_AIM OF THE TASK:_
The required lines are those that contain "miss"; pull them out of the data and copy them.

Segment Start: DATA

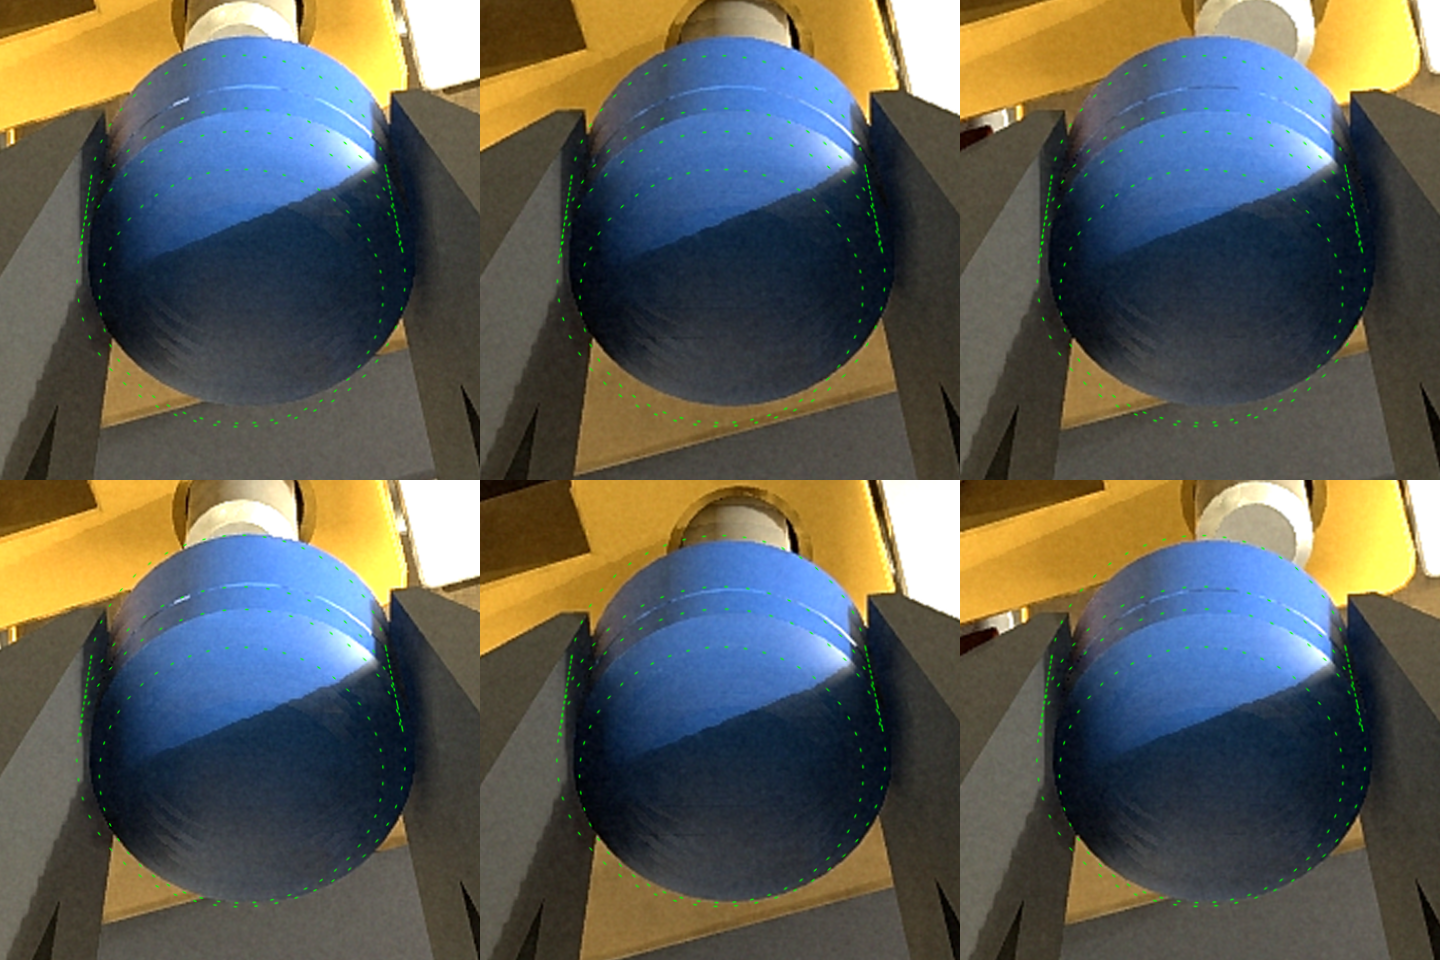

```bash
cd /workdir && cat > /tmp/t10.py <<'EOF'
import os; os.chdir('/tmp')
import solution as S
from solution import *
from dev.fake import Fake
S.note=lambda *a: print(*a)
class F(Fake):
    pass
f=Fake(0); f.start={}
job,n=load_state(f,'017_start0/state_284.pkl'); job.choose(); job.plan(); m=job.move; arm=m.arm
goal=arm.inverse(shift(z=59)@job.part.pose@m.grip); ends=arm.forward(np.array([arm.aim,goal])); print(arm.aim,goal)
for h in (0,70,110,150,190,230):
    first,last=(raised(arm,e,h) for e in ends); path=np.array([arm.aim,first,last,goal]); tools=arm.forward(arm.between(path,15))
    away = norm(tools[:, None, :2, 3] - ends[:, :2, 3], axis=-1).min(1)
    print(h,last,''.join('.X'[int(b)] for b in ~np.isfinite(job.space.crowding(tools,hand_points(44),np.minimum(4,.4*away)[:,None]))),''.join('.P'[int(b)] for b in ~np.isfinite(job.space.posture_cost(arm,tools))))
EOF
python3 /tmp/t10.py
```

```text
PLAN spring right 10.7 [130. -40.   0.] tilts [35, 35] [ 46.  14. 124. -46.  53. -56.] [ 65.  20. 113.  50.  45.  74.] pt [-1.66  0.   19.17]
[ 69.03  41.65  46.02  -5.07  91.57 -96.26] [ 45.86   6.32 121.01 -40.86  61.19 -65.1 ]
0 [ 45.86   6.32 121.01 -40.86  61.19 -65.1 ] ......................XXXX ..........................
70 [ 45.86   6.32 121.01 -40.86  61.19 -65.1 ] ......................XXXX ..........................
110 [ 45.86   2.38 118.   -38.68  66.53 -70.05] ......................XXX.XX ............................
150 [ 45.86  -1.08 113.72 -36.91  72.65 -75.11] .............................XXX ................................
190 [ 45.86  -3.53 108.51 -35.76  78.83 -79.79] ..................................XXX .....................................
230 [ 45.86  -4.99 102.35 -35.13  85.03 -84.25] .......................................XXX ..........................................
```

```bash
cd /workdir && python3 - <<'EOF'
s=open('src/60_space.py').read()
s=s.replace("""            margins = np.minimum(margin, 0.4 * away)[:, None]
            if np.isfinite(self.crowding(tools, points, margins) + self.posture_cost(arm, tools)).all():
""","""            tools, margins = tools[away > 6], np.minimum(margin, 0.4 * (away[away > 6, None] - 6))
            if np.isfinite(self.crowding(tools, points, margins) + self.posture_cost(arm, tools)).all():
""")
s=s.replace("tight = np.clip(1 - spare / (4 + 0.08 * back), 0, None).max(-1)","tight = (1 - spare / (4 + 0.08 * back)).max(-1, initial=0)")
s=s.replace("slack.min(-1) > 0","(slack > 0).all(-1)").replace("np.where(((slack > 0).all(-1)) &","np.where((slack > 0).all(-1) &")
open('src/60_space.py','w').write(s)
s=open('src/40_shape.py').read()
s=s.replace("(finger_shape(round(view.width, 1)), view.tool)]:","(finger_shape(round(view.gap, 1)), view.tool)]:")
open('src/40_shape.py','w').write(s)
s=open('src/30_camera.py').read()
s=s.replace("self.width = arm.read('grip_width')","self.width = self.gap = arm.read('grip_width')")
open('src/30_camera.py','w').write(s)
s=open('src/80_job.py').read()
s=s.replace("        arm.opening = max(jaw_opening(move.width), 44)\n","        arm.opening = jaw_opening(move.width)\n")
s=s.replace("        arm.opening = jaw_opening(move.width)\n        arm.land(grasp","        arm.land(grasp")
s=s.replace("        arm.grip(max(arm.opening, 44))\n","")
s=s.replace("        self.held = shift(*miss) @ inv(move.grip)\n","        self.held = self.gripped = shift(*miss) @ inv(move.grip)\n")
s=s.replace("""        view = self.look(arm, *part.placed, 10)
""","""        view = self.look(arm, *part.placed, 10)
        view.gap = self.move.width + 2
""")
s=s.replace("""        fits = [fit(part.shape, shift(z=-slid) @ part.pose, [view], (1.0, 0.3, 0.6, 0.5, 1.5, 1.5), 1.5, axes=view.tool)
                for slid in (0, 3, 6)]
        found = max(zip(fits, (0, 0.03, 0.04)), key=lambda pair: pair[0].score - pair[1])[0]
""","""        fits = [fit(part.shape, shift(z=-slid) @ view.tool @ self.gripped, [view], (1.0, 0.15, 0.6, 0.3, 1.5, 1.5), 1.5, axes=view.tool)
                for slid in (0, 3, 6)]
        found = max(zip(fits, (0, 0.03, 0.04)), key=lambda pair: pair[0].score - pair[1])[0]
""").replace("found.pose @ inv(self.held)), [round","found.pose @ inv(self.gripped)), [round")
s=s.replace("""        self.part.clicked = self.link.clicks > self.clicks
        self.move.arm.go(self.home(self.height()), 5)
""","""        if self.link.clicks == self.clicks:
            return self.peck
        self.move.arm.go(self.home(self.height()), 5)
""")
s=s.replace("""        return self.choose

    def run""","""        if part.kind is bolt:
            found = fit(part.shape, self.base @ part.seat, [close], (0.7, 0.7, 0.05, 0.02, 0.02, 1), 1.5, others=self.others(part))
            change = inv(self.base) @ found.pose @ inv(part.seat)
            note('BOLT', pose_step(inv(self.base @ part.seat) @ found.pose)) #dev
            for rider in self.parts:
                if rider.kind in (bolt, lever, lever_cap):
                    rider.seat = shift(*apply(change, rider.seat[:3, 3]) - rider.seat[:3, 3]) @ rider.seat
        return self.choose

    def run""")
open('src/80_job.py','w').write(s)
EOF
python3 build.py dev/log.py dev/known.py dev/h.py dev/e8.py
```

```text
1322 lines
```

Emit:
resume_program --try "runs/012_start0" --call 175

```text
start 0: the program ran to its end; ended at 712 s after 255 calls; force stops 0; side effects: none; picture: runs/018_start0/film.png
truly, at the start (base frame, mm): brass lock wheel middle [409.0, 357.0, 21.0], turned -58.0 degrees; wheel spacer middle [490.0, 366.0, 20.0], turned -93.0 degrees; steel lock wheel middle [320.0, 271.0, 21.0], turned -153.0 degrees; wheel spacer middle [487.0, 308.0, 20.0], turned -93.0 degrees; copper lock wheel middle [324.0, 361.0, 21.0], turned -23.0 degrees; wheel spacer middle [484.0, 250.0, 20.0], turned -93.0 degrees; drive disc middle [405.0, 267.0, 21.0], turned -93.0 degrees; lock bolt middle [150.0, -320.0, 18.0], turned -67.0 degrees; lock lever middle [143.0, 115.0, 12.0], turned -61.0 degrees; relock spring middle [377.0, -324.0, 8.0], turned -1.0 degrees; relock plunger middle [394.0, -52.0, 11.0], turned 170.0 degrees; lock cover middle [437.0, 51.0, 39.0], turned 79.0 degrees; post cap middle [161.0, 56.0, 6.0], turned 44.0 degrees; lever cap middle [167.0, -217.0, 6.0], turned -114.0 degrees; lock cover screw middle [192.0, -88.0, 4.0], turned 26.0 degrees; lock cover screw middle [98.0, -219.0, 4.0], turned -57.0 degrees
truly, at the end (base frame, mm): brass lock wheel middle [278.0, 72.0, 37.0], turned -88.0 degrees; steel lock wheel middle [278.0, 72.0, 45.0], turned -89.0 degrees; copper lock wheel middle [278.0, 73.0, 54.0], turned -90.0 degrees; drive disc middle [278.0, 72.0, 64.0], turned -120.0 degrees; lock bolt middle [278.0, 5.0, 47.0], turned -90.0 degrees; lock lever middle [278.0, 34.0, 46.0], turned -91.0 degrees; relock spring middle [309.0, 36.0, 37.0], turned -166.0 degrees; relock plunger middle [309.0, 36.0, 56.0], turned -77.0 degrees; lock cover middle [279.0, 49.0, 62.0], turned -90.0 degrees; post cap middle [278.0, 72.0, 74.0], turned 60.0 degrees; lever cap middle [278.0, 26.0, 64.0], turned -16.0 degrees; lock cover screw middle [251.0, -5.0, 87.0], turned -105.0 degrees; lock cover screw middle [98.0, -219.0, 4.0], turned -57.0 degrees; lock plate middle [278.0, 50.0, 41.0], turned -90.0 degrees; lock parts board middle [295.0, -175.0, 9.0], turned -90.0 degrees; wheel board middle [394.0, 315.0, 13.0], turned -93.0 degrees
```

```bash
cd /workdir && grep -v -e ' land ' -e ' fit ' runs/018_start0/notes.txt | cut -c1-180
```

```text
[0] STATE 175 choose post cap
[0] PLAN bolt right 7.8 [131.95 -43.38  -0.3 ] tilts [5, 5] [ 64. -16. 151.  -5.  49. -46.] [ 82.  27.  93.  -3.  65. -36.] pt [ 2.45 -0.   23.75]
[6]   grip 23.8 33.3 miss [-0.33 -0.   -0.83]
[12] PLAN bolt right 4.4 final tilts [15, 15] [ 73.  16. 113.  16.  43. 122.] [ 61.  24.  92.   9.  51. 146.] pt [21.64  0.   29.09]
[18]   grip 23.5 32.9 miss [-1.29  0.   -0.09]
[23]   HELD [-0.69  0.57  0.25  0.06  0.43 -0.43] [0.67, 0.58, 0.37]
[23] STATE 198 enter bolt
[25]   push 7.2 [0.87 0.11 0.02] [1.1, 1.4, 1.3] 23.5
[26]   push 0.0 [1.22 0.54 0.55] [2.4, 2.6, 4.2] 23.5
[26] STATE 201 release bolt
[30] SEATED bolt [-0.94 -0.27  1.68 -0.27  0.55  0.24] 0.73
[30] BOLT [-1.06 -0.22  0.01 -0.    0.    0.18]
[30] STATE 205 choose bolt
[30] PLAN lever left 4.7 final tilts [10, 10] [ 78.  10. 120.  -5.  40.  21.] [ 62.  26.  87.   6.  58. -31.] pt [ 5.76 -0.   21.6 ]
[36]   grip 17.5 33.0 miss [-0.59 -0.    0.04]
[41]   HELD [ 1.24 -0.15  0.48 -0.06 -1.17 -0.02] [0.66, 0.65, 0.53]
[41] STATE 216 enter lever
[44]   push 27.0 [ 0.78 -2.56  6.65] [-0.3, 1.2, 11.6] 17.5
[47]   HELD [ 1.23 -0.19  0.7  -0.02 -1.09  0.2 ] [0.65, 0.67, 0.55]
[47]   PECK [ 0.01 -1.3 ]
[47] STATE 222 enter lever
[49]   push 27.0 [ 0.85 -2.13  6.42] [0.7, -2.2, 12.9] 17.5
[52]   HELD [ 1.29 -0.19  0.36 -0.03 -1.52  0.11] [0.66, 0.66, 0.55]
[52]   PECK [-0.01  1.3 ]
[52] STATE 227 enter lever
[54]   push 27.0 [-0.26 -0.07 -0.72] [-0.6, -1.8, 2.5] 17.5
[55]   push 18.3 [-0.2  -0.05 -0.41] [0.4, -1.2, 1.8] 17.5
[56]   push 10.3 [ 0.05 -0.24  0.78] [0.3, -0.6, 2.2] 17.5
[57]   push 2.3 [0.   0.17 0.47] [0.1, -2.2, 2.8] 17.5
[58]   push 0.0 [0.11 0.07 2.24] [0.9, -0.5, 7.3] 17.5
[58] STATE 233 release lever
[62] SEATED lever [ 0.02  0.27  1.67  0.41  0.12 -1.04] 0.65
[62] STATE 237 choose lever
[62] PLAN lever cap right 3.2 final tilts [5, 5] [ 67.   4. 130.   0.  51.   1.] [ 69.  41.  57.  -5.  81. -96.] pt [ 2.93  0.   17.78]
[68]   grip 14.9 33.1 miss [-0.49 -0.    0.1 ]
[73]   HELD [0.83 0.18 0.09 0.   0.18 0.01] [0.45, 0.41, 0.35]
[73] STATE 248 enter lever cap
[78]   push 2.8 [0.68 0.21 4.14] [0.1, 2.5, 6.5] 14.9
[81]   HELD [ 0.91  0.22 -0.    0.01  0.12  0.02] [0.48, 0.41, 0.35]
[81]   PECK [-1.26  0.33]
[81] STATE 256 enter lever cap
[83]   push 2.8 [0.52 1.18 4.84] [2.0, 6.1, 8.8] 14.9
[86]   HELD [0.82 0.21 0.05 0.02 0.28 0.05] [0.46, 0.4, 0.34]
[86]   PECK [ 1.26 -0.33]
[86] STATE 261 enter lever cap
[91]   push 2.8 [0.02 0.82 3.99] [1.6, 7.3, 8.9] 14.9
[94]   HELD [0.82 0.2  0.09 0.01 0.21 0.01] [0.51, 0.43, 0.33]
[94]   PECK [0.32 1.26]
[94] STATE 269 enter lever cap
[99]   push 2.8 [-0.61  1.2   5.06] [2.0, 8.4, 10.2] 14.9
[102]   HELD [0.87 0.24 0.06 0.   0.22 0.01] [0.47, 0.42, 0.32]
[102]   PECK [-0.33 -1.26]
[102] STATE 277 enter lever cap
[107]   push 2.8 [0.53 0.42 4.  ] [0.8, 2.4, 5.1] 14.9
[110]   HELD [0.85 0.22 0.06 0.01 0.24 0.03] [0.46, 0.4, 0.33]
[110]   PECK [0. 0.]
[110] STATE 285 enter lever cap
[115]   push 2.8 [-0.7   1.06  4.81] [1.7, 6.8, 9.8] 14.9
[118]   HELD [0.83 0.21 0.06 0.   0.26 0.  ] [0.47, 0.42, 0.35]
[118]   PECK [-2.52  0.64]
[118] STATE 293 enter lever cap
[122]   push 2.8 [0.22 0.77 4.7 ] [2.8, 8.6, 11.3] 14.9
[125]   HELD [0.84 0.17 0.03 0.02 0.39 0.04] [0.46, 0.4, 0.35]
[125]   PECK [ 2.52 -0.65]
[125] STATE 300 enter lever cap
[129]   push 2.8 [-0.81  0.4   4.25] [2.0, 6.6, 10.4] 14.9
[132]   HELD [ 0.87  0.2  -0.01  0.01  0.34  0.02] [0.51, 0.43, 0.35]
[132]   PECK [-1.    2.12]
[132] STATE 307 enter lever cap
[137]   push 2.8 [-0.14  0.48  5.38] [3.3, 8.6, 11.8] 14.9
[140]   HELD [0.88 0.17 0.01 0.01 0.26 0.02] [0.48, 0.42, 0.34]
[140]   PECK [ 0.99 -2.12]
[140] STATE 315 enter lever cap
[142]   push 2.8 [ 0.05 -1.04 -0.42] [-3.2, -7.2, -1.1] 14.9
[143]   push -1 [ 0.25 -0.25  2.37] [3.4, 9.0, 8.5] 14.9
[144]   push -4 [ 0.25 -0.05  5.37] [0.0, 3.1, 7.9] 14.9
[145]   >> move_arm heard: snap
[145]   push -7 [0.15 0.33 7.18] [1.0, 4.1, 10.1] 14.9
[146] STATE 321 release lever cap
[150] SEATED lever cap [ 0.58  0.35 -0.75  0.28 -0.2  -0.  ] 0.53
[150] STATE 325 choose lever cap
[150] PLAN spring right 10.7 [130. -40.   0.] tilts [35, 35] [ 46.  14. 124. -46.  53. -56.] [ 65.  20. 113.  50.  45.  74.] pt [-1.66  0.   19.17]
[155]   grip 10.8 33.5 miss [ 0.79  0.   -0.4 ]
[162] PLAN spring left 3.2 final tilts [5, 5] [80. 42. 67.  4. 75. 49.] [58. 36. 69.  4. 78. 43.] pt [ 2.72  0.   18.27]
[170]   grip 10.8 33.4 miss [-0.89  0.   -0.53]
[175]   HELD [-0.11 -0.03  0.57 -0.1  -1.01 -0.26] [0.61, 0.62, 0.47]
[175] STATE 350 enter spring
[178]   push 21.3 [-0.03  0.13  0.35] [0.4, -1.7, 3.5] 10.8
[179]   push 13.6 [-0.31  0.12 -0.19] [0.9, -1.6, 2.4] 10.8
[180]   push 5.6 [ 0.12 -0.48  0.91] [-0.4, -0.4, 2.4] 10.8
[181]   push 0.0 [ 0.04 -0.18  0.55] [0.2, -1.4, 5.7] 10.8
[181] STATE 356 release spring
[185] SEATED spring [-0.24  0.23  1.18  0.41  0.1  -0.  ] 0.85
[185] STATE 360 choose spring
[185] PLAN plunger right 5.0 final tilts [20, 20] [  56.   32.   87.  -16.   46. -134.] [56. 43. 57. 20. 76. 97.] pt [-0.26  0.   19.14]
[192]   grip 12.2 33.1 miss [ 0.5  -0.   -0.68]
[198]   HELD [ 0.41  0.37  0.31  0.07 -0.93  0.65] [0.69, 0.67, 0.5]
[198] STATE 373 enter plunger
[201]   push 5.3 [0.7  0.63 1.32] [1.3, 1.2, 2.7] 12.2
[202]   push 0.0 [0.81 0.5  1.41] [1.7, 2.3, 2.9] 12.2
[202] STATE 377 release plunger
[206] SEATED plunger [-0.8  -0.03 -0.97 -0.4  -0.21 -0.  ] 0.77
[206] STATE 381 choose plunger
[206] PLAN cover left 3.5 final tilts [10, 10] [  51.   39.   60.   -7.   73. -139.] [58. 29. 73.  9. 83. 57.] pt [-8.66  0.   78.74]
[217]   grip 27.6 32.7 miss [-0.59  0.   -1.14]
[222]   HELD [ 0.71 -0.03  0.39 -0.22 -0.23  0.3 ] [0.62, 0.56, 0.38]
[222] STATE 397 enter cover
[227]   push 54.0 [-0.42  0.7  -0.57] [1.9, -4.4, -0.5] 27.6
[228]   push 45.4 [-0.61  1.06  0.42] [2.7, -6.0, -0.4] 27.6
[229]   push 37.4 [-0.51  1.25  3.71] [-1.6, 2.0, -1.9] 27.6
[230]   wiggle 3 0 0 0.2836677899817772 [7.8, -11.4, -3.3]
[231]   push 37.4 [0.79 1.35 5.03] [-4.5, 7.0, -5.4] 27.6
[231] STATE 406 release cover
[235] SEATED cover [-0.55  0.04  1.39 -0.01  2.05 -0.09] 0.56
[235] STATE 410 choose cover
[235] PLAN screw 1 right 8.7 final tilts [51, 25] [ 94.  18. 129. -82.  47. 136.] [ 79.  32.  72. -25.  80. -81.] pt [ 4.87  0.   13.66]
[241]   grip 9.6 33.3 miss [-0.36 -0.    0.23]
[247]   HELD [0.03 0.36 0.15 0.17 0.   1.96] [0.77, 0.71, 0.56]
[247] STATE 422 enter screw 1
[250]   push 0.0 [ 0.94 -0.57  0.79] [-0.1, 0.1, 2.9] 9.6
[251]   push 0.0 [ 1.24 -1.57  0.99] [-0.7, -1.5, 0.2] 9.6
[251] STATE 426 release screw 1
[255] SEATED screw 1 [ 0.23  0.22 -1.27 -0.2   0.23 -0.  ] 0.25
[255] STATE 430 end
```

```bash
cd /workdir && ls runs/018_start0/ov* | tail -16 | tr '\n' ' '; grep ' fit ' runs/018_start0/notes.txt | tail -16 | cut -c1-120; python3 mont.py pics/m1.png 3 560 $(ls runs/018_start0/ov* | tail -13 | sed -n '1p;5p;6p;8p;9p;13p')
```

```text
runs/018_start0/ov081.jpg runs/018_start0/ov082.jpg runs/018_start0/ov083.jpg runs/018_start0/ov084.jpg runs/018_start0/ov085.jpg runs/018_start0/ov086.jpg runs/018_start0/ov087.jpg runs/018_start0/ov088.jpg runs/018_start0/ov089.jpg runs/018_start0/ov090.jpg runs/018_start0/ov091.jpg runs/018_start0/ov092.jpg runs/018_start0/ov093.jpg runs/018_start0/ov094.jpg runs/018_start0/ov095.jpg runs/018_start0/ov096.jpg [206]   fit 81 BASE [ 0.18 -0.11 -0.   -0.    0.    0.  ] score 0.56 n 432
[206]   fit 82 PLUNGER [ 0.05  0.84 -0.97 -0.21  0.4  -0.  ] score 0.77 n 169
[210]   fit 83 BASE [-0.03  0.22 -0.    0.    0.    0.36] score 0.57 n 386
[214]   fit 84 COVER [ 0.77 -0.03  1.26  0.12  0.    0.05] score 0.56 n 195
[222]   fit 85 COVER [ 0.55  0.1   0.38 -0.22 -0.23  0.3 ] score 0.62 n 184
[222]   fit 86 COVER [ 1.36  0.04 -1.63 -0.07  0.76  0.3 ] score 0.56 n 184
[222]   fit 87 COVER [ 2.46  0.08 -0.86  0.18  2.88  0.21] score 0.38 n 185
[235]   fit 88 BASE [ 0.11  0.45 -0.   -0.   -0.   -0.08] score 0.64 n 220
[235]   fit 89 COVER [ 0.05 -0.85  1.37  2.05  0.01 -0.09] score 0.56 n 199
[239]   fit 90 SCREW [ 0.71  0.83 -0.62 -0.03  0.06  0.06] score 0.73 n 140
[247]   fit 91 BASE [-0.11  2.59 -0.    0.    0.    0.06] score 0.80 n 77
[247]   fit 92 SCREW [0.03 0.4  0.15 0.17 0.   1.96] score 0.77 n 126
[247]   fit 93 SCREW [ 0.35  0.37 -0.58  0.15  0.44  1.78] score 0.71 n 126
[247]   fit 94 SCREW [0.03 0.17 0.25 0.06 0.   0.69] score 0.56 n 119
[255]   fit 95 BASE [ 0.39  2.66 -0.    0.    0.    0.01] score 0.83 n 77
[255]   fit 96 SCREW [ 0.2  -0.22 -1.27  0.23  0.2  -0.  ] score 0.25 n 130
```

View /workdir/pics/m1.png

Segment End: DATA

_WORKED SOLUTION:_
s=s.replace("        self.held = shift(*miss) @ inv(move.grip)\n","        self.held = self.gripped = shift(*miss) @ inv(move.grip)\n")
[6]   grip 23.8 33.3 miss [-0.33 -0.   -0.83]
[18]   grip 23.5 32.9 miss [-1.29  0.   -0.09]
[36]   grip 17.5 33.0 miss [-0.59 -0.    0.04]
[68]   grip 14.9 33.1 miss [-0.49 -0.    0.1 ]
[155]   grip 10.8 33.5 miss [ 0.79  0.   -0.4 ]
[170]   grip 10.8 33.4 miss [-0.89  0.   -0.53]
[192]   grip 12.2 33.1 miss [ 0.5  -0.   -0.68]
[217]   grip 27.6 32.7 miss [-0.59  0.   -1.14]
[241]   grip 9.6 33.3 miss [-0.36 -0.    0.23]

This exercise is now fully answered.